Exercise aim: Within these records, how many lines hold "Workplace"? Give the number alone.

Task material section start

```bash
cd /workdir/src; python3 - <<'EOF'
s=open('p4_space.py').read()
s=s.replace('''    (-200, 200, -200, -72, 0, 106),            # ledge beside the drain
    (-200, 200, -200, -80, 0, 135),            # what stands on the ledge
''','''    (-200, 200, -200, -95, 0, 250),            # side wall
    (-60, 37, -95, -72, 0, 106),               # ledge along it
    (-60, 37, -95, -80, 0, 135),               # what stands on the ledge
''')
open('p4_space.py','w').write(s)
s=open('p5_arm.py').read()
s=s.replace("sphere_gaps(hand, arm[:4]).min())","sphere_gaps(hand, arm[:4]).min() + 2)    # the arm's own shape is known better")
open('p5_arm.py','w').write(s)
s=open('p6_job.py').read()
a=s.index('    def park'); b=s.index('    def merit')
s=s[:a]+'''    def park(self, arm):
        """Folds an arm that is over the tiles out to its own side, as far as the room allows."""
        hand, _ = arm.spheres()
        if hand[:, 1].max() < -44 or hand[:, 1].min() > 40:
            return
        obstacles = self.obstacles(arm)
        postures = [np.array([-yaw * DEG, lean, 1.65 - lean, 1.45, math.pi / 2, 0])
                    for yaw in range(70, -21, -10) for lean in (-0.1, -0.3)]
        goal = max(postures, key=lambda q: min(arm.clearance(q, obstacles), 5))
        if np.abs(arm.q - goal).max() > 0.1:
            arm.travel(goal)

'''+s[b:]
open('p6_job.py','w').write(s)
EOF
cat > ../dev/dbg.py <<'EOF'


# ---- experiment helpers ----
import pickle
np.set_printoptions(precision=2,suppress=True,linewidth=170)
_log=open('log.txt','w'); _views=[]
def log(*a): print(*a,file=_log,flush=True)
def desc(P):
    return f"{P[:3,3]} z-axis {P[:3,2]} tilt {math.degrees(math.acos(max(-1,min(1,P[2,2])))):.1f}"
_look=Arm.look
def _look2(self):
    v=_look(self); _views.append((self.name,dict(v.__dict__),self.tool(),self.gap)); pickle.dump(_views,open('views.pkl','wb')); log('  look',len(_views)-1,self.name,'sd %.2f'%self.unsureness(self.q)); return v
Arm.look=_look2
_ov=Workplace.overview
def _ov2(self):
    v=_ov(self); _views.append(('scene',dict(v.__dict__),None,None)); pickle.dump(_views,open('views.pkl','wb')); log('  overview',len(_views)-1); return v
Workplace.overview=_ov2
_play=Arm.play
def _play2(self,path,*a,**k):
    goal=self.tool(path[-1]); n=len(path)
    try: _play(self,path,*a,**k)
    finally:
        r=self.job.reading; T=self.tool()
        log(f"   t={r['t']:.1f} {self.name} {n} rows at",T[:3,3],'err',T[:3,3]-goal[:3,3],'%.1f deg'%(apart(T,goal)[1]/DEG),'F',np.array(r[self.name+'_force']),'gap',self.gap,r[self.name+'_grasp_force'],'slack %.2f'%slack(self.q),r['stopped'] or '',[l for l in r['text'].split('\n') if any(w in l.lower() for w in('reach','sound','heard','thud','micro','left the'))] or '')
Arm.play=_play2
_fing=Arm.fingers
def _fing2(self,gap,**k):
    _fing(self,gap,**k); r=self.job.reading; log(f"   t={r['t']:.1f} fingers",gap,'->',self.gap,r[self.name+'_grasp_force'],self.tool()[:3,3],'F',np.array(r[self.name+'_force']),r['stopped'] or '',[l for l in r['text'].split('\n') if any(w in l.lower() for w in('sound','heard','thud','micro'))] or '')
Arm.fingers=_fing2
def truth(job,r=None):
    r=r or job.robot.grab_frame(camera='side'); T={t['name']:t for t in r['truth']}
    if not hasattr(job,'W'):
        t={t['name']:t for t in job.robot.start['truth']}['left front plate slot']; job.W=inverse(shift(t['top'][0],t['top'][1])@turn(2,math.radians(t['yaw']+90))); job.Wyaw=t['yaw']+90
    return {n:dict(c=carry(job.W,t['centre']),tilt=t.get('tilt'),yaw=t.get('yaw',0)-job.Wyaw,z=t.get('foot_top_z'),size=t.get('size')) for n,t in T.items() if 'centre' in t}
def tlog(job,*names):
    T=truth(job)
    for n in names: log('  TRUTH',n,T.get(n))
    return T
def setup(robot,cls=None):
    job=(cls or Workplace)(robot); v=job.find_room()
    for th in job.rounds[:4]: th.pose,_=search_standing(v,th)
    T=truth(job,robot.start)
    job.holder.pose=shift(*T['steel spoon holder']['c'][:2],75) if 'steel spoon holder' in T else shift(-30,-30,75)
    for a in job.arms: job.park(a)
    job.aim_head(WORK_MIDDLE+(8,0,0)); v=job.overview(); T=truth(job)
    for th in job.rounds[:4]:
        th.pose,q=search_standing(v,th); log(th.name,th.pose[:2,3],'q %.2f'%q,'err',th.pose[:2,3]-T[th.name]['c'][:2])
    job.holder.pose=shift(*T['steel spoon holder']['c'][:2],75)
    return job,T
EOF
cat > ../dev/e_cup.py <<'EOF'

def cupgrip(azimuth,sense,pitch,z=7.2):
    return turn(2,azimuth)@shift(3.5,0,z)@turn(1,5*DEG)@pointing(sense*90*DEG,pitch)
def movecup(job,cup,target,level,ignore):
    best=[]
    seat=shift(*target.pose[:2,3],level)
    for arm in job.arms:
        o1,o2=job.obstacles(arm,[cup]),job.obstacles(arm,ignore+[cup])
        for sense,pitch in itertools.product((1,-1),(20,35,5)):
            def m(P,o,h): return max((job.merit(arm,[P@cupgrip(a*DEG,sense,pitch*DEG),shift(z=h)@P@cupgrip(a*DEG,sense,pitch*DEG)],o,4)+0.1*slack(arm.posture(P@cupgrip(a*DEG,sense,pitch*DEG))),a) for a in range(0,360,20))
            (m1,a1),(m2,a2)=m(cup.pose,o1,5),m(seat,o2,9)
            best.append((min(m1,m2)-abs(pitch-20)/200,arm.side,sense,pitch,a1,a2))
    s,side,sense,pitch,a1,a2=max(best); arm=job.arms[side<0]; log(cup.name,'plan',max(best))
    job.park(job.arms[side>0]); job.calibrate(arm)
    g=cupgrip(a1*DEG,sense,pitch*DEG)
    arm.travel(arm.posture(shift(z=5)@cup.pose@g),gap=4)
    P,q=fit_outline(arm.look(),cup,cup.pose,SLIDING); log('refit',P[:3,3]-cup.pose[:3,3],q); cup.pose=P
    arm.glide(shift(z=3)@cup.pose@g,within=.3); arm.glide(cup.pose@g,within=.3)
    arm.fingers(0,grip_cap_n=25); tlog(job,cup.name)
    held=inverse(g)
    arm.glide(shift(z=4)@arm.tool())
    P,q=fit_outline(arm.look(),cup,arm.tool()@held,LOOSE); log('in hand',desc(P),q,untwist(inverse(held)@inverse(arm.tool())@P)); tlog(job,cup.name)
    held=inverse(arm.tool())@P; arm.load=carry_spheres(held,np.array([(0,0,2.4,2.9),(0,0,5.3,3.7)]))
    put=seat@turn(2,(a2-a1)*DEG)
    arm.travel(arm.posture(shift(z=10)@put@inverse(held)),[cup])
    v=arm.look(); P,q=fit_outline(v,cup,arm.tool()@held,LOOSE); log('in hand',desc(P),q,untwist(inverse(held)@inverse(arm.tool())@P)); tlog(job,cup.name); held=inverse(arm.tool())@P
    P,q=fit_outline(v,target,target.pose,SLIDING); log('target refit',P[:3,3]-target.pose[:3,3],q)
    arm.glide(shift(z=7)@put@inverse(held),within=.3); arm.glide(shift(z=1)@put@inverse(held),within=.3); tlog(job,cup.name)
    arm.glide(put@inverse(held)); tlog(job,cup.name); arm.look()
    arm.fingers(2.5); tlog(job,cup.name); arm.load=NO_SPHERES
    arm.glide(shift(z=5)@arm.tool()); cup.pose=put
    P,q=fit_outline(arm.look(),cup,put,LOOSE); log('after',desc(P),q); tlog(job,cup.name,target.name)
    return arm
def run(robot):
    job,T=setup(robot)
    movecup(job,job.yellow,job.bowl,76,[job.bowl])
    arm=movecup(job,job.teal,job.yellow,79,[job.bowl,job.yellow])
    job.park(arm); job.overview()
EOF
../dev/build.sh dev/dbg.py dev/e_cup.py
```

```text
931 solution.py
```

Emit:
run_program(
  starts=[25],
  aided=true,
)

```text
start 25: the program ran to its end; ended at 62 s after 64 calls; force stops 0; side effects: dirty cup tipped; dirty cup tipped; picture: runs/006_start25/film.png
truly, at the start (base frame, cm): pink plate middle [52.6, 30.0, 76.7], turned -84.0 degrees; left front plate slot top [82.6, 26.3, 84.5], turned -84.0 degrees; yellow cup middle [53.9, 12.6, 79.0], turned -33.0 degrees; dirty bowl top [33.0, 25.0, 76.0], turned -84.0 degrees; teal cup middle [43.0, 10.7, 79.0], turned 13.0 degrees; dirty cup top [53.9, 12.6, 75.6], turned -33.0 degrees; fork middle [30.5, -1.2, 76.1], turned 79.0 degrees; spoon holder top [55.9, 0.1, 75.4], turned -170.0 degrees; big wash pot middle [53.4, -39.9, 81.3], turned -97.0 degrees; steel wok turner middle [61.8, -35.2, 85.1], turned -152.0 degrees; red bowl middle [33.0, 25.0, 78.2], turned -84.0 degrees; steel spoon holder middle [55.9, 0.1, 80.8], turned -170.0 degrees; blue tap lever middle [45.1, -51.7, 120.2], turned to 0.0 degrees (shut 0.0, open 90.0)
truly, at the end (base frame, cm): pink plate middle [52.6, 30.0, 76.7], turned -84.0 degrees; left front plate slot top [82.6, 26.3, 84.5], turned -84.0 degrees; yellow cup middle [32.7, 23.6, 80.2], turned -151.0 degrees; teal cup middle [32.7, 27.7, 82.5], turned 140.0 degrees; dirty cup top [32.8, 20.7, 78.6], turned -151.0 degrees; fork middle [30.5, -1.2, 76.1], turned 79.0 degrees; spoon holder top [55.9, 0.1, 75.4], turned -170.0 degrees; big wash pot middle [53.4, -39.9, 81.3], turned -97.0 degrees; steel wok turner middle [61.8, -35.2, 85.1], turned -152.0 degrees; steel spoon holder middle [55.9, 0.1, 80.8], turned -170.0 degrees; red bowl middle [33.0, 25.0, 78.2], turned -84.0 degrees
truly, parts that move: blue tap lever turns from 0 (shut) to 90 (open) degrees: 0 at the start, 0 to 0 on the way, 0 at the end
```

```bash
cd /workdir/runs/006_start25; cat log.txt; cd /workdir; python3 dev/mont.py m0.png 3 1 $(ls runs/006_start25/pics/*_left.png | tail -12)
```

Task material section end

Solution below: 3